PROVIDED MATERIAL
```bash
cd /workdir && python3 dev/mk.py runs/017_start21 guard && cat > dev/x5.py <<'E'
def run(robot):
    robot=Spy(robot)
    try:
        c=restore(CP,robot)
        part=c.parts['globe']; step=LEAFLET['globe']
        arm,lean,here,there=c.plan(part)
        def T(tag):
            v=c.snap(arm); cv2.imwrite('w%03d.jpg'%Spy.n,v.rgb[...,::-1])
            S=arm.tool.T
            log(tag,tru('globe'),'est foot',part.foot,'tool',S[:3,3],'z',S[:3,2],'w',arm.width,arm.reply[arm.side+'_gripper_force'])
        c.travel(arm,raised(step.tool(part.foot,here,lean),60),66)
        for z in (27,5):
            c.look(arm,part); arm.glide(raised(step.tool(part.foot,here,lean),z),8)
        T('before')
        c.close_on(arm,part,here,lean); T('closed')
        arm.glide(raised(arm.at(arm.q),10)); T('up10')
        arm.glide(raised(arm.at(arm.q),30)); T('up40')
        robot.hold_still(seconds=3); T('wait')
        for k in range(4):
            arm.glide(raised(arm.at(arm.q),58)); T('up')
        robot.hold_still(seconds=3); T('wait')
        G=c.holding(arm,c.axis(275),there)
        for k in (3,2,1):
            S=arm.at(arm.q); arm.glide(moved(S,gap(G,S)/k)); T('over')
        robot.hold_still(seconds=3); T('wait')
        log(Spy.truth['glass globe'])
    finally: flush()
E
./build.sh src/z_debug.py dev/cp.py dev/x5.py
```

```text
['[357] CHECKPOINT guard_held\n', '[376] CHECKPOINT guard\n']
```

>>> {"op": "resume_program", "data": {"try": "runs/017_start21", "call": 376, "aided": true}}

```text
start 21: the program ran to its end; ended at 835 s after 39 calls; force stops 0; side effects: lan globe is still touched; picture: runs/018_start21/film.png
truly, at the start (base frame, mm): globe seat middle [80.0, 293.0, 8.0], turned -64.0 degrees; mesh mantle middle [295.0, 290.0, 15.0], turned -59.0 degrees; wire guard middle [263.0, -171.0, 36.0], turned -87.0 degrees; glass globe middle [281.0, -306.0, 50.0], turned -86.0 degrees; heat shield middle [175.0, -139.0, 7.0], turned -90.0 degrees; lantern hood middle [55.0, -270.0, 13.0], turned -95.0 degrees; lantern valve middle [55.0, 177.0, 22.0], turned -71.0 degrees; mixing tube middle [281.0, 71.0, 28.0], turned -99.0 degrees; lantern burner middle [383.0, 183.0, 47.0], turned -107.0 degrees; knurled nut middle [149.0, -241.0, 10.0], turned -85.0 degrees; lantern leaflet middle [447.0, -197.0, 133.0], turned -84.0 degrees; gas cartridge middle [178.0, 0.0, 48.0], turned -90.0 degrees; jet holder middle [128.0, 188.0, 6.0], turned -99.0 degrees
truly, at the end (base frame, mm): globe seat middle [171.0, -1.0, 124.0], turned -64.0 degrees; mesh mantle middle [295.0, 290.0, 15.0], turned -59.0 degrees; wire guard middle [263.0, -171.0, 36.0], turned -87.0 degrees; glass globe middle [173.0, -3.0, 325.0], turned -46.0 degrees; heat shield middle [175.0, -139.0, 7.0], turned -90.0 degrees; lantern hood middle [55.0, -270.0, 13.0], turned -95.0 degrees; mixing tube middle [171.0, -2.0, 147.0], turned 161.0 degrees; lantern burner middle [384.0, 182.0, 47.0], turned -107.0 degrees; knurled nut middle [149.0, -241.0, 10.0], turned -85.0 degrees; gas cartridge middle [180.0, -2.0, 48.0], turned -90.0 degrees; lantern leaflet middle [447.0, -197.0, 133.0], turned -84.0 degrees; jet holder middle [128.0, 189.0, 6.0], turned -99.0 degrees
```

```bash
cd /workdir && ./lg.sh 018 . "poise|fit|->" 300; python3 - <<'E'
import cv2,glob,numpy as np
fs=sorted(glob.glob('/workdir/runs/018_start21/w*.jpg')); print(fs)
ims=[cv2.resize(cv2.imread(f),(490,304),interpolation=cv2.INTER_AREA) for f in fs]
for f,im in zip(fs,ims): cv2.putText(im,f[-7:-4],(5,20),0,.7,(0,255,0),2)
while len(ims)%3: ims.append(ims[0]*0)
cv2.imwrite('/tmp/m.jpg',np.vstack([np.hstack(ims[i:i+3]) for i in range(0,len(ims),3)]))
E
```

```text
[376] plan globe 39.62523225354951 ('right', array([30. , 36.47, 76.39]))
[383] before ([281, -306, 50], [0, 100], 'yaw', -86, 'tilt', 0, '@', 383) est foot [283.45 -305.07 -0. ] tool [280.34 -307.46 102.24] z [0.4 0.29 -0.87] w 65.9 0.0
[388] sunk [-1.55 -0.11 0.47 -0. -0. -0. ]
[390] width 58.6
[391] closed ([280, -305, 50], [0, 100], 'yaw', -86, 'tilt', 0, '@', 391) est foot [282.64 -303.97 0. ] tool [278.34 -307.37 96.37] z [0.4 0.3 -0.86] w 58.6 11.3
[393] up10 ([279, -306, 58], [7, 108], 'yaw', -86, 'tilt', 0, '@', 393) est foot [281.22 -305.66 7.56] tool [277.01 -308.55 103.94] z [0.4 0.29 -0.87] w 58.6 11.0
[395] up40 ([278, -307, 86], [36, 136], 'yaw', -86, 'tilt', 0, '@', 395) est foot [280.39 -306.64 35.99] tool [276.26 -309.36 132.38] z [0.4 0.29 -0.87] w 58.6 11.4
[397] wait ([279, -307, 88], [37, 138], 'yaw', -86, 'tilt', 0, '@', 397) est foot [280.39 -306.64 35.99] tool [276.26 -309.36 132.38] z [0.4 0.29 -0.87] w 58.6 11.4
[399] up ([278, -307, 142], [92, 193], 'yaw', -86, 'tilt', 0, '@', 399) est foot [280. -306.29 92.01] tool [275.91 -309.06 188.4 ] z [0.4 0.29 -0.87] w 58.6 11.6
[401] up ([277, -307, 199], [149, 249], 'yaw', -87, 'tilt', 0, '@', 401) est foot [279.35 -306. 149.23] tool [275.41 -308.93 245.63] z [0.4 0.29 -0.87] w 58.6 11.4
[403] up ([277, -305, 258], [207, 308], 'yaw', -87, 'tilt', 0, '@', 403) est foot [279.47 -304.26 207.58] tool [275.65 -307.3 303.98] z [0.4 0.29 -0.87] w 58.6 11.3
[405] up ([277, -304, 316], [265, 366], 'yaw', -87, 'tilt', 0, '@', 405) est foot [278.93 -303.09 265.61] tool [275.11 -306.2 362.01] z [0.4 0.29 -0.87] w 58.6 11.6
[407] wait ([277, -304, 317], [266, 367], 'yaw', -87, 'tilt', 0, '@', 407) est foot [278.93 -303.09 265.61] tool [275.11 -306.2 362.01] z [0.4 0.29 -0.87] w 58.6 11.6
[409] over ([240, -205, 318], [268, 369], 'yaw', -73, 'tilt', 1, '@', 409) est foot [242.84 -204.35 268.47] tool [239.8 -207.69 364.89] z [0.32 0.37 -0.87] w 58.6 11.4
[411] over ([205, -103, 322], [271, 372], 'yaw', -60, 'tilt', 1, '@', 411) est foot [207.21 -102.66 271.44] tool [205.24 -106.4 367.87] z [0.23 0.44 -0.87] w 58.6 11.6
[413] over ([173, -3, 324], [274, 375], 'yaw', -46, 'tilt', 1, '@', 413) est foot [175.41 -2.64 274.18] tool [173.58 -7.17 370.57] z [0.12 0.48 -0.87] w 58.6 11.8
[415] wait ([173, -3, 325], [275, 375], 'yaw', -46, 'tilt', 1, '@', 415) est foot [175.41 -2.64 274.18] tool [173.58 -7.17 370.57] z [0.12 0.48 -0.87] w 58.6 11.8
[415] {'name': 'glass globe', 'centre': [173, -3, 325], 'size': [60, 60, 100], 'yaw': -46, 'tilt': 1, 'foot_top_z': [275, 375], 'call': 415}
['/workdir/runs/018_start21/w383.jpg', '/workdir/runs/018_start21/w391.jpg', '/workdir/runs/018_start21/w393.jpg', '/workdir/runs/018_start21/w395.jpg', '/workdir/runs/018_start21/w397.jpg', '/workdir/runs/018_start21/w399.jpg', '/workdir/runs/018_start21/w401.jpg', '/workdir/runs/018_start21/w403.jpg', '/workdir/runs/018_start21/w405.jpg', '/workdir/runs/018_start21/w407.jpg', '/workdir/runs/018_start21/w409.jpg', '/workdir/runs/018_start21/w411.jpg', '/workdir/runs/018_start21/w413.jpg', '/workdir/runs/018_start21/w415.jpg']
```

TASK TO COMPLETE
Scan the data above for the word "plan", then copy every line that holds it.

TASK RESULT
        arm,lean,here,there=c.plan(part)
[376] plan globe 39.62523225354951 ('right', array([30. , 36.47, 76.39]))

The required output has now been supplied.